Contrasting Effects of Inhibitors Li+ and Be2+ on Catalytic Cycle of Glycogen Synthase Kinase-3β

Ionic lithium shows rare effectiveness for treating bipolar disorder and is a promising drug for treating neurodegenerative diseases. Unfortunately, lithium suffers from significant drawbacks as a drug, mainly a narrow therapeutic window. Among the different targets of lithium, glycogen synthase kinase 3β (GSK-3β) might be the one responsible for its therapeutic effects.
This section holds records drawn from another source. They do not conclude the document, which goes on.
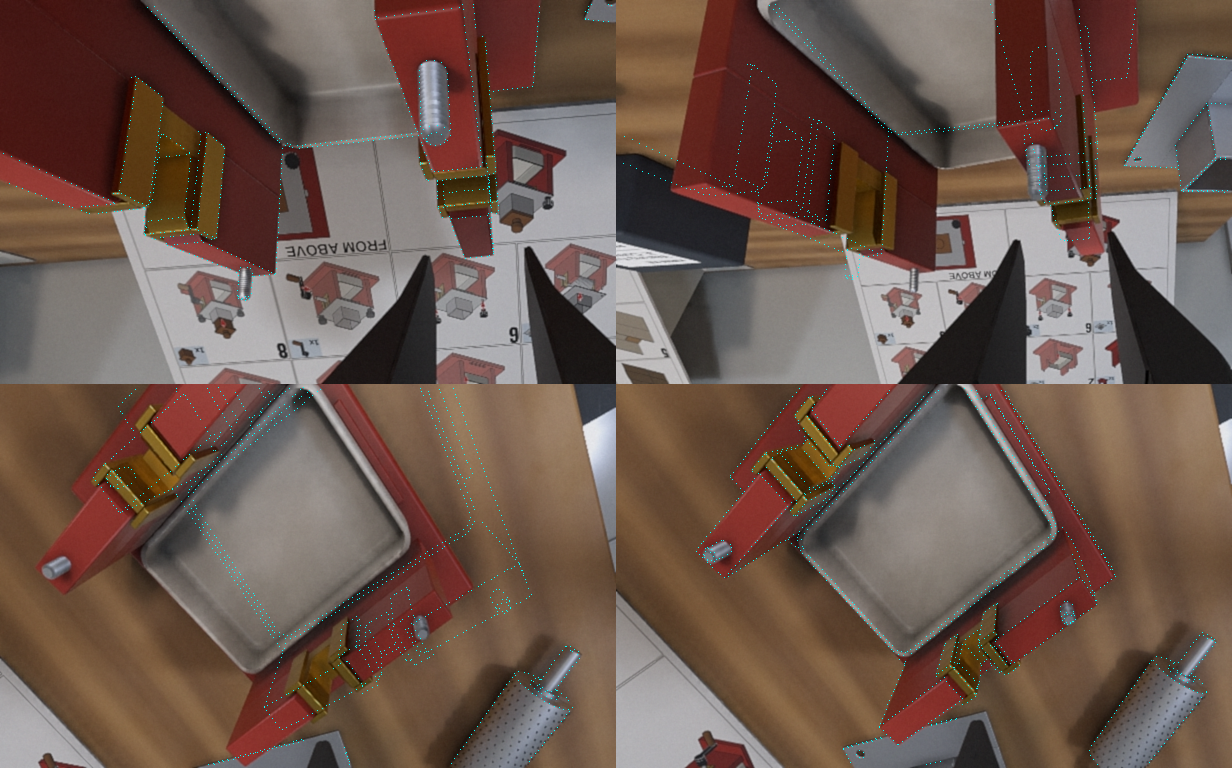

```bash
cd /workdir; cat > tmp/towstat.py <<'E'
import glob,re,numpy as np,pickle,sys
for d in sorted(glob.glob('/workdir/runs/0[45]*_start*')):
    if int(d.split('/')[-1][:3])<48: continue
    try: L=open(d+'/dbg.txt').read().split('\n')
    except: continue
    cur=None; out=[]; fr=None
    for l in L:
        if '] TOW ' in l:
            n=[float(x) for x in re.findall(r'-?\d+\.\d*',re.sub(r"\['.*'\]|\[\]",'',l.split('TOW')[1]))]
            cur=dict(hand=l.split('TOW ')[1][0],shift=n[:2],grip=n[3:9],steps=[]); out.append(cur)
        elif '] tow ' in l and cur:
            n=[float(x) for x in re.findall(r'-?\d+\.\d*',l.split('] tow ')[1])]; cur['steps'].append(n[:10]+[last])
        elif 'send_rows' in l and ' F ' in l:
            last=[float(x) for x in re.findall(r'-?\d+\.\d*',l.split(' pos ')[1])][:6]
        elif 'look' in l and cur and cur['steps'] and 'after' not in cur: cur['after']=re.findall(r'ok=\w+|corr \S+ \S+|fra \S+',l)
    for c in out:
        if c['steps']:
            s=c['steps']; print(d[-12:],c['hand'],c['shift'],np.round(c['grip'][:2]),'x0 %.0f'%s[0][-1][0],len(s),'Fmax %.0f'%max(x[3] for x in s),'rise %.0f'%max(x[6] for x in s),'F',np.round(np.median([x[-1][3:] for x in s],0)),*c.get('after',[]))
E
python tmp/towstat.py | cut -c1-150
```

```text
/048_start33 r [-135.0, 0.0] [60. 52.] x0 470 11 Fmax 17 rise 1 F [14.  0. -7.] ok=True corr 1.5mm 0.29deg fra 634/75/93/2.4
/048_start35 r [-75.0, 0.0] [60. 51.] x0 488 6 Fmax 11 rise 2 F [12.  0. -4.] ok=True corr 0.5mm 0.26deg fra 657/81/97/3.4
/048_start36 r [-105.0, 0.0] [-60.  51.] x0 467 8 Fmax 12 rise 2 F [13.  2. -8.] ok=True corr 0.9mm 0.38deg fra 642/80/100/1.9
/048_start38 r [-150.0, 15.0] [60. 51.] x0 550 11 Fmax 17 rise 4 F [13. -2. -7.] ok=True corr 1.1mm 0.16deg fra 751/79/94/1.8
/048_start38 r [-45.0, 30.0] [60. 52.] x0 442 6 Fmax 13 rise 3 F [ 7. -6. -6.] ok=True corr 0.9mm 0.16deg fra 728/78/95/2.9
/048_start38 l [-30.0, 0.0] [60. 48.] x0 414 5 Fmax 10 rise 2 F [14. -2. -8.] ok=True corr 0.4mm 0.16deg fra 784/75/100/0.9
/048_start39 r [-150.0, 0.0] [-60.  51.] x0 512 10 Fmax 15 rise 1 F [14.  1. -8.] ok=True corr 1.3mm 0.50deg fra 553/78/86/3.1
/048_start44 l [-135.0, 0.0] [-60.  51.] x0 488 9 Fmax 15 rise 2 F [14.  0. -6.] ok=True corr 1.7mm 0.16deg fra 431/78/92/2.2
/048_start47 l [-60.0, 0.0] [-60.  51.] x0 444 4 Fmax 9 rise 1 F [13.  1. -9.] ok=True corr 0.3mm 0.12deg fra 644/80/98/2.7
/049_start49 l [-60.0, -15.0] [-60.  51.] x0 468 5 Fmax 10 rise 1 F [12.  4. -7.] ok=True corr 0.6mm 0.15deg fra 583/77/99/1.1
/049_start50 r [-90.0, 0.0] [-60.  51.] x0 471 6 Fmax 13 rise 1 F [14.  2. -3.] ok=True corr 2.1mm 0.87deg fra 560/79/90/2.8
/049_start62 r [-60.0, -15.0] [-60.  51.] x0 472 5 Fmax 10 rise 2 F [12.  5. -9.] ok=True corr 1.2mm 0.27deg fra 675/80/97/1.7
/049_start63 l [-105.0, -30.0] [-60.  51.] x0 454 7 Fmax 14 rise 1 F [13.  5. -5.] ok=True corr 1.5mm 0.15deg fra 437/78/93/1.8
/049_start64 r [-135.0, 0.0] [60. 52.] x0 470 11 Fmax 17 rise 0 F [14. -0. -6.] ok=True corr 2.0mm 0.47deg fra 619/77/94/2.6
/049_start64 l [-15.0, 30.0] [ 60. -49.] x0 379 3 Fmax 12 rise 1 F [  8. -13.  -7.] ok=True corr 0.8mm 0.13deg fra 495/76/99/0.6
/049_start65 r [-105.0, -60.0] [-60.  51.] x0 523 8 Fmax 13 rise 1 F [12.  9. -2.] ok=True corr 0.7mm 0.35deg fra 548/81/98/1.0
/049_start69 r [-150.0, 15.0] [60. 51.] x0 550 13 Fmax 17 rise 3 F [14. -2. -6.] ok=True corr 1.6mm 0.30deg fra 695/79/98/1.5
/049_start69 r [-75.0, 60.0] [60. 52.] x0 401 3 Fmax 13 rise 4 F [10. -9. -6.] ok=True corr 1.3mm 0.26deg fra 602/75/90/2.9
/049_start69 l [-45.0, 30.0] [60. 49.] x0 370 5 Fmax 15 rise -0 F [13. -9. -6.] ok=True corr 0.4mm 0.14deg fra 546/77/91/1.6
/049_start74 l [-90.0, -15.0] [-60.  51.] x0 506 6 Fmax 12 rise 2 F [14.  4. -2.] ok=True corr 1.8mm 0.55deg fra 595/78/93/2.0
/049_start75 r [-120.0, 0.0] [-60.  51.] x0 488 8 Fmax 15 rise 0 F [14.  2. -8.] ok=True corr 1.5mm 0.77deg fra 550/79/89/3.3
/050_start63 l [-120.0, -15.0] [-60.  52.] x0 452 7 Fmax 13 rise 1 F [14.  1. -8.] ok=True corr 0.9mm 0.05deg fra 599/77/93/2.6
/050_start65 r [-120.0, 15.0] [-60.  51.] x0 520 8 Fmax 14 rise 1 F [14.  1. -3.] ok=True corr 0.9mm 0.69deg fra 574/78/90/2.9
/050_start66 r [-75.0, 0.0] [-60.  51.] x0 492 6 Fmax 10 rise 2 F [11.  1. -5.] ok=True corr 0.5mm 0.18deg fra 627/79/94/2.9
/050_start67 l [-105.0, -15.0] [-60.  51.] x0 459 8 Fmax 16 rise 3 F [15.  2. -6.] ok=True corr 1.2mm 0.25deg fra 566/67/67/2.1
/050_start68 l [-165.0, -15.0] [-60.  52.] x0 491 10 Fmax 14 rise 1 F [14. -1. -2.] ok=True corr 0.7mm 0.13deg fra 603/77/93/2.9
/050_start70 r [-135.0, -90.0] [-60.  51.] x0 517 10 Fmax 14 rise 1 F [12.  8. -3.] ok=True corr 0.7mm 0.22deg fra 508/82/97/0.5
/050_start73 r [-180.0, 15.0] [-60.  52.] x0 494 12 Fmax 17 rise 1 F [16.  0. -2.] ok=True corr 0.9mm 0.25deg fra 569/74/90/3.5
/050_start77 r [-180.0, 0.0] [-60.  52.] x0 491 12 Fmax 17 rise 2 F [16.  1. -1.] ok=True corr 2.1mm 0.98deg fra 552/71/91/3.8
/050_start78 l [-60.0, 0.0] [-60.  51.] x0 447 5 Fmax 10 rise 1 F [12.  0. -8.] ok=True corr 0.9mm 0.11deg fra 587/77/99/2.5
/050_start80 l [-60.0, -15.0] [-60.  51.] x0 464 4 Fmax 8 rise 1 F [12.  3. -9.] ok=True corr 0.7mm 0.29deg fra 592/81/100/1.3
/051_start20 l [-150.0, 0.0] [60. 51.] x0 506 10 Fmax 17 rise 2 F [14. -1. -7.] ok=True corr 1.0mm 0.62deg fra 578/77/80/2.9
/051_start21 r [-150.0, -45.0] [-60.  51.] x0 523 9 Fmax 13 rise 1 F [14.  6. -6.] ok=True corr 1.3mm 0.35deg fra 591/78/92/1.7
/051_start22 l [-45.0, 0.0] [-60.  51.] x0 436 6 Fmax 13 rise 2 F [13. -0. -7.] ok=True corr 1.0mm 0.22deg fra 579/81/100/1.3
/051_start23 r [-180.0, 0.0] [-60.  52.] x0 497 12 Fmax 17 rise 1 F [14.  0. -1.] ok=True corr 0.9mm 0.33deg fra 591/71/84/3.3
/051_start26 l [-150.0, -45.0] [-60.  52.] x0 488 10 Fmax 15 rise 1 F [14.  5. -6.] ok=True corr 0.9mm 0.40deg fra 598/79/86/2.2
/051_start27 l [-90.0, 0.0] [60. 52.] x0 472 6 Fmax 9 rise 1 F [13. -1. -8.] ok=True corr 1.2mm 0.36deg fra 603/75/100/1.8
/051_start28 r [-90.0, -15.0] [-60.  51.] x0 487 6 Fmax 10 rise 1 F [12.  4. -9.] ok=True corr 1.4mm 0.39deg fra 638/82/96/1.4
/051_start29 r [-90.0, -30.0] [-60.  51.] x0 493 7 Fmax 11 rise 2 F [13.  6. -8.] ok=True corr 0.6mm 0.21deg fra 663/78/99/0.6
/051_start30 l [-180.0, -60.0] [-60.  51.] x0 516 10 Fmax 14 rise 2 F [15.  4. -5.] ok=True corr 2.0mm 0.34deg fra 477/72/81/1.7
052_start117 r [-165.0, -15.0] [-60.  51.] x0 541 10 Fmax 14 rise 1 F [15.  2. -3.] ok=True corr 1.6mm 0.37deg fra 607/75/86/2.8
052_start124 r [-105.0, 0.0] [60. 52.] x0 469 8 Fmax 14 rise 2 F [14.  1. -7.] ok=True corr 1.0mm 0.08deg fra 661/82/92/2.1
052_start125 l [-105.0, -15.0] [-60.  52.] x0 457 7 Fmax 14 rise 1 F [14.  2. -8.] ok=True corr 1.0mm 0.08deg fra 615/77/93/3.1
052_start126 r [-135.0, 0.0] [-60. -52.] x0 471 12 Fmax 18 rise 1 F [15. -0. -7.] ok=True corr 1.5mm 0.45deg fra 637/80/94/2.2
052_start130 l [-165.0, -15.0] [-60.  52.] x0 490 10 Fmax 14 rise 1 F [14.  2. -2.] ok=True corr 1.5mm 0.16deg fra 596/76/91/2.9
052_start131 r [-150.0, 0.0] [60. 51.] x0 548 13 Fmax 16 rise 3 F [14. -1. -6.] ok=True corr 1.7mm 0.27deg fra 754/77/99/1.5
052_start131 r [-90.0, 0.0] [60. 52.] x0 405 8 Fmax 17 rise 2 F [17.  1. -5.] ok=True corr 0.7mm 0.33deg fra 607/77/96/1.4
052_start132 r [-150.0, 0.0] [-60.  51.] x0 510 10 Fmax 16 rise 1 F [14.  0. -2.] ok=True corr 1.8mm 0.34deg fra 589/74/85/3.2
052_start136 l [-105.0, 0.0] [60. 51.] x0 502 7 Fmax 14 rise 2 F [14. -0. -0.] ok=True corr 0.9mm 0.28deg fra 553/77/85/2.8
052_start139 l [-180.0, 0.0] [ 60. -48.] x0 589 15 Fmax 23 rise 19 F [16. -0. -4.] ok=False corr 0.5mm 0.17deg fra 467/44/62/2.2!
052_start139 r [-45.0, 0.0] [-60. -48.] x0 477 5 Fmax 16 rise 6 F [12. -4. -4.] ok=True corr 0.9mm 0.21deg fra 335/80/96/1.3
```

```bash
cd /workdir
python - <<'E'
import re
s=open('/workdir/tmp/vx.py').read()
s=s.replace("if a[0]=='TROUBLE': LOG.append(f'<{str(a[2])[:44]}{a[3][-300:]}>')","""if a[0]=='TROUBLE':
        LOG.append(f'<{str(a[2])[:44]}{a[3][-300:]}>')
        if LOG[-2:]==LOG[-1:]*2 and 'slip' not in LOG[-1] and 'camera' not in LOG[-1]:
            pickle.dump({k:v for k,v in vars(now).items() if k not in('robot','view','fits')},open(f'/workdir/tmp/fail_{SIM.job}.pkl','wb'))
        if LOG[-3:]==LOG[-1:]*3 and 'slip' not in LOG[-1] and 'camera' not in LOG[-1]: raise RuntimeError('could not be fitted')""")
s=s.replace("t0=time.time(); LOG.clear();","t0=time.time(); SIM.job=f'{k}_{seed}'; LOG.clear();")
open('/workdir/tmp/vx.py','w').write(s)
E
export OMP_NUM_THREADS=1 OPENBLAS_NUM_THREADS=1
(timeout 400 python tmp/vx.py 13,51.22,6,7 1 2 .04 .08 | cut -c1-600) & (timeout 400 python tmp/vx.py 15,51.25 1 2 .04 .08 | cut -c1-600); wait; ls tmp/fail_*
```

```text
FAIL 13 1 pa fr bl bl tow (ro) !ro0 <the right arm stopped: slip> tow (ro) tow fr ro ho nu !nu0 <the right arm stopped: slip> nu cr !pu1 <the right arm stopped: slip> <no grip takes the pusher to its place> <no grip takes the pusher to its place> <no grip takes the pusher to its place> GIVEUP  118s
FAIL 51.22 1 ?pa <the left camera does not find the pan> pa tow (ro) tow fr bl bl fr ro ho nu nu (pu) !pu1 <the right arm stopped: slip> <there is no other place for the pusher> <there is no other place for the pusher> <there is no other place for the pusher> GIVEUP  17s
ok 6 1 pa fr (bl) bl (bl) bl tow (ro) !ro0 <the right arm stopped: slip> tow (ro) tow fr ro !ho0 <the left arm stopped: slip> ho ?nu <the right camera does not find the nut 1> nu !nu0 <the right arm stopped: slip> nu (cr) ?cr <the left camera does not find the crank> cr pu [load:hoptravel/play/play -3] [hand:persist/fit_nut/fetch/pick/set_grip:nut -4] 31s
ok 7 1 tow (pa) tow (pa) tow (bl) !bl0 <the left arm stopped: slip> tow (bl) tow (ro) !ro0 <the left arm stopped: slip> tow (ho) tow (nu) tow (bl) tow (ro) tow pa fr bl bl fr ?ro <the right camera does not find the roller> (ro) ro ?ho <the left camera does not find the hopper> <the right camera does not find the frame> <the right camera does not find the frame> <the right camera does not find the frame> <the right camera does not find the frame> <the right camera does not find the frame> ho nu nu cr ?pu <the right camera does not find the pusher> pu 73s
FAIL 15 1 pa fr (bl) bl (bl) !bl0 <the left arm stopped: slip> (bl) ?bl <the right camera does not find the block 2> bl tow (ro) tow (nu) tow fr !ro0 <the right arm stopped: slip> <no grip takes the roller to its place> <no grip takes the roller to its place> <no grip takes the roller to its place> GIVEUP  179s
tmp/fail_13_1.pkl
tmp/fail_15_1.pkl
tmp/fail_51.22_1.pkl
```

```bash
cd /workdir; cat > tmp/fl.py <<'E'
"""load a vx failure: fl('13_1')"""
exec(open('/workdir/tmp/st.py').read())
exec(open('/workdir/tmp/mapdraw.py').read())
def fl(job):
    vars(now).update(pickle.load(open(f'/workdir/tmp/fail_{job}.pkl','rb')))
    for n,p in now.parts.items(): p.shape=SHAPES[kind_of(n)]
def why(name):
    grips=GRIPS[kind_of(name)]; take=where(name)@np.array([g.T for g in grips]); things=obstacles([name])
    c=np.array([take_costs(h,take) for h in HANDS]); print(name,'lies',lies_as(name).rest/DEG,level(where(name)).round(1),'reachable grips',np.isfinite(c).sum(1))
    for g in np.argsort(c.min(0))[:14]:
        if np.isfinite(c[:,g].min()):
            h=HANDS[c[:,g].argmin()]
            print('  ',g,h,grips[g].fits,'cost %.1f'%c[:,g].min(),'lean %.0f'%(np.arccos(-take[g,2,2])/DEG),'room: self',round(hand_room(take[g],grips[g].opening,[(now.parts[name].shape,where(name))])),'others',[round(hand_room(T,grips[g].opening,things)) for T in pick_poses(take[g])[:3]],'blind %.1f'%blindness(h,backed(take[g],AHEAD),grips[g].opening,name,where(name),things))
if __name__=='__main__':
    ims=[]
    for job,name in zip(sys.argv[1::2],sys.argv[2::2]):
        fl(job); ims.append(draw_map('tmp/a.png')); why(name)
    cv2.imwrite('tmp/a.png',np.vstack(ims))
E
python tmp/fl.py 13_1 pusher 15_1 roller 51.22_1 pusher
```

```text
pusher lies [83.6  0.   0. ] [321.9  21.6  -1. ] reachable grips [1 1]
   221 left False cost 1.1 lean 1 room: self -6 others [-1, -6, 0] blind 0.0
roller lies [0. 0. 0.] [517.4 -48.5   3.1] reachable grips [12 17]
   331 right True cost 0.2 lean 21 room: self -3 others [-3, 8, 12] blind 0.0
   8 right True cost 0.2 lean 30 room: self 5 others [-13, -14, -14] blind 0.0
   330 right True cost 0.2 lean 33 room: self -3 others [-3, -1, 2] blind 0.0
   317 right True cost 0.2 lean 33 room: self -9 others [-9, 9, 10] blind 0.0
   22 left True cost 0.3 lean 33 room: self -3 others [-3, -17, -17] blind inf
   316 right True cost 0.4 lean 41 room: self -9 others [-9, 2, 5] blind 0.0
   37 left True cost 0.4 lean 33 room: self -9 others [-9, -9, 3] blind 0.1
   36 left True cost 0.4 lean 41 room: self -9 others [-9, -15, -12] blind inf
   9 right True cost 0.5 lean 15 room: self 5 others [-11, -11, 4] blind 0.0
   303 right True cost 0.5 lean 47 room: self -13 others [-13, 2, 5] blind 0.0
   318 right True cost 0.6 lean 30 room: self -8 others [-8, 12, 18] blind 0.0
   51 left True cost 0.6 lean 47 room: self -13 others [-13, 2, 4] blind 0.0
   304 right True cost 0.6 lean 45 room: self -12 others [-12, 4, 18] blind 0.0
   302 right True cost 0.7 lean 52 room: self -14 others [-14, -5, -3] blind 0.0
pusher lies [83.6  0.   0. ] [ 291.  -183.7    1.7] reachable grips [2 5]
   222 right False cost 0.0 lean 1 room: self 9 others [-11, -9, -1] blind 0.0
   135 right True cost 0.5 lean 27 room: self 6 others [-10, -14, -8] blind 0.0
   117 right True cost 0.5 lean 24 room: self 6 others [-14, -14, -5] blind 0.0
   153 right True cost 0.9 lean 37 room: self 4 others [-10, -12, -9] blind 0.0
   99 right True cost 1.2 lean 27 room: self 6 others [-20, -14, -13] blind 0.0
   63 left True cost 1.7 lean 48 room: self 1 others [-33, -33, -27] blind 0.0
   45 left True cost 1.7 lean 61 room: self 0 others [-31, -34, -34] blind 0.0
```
Developing alternative, selective inhibitors of this kinase could avoid lithium side effects, but efforts to do so have met little success so far. A detailed, atomistic understanding of Li+ inhibition and a more detailed understanding of the phosphorylation reaction GSK-3β catalyzes would therefore facilitate the development of new drugs. In this study, we use extensive sampling of catalytic states with our mixed quantum-classical dynamics method QM/DMD and binding affinities from a competitive metal affinity (CMA) approach to fill out the atomic scale picture of Li+ GSK-3β inhibition. We compare Li+ action with Be2+, another known inhibitor, and find our results in agreement with in-vitro kinetics studies. Ultimately, our simulations show that Li+ inhibition is driven primarily by directly decreasing the reaction rate of the phosphorylation step, rather than reducing catalytic turnover through tight binding to different GSK-3β states like Be2+ inhibition. The effect of these metals derive from electrostatic differences and especially their smaller atomic radii compared to the native Mg2+ and thus provides insight for the development of GSK-3β inhibitors based on other paradigms.